By Elana Gotkine HealthDay Reporter

MONDAY, Nov. 27, 2023 -- Postoperative mortality is similar regardless of patient-surgeon gender concordance, according to a study published online Nov. 22 in The BMJ.

Christopher J.D. Wallis, M.D., Ph.D., from the University of Toronto, and colleagues conducted a retrospective observational study in acute care hospitals in the United States to examine whether patient-surgeon gender concordance is associated with mortality after surgery. Data were included for 2,902,756 patients who had one of 14 major elective or nonelective surgeries in 2016 to 2019.
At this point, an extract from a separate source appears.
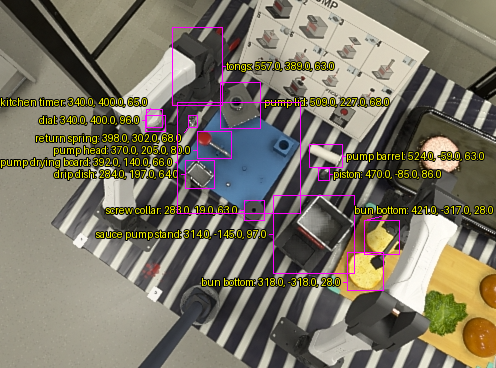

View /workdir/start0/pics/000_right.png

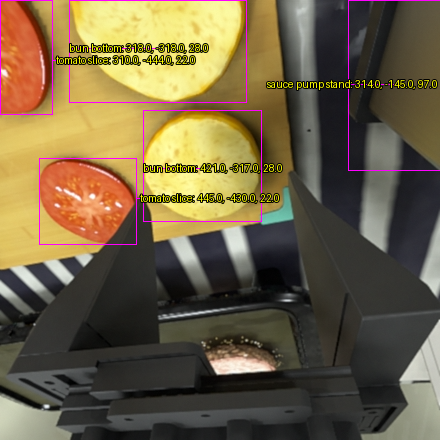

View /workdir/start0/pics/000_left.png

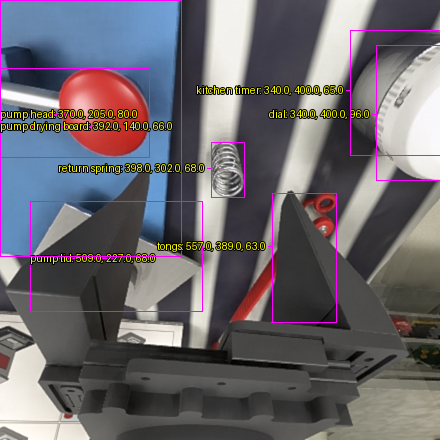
Overall, 44.4 percent had operations done by surgeons of the same gender (41.4 percent male patient and male surgeon; 3.0 percent female patient and female surgeon) and 55.6 percent were by surgeons of a different gender (1.8 percent male patient and female surgeon; 53.8 percent female patient and male surgeon). The researchers found that the adjusted 30-day mortality was 2.0, 1.7, 1.5, and 1.3 percent for male patient-male surgeon dyads, male patient-female surgeon dyads, female patient-male surgeon dyads, and female patient-female surgeon dyads, respectively. Patient-surgeon gender concordance was associated with slightly lower and higher mortality for female and male patients, respectively (adjusted risk differences, −0.2 and 0.3 percentage points, respectively), but the difference was not clinically meaningful.

"We found that postoperative mortality was similar among the four types of patient-surgeon gender dyads," the authors write. "The associations were heterogeneous across different types of surgical procedures, with no significant findings observed for nonelective surgeries."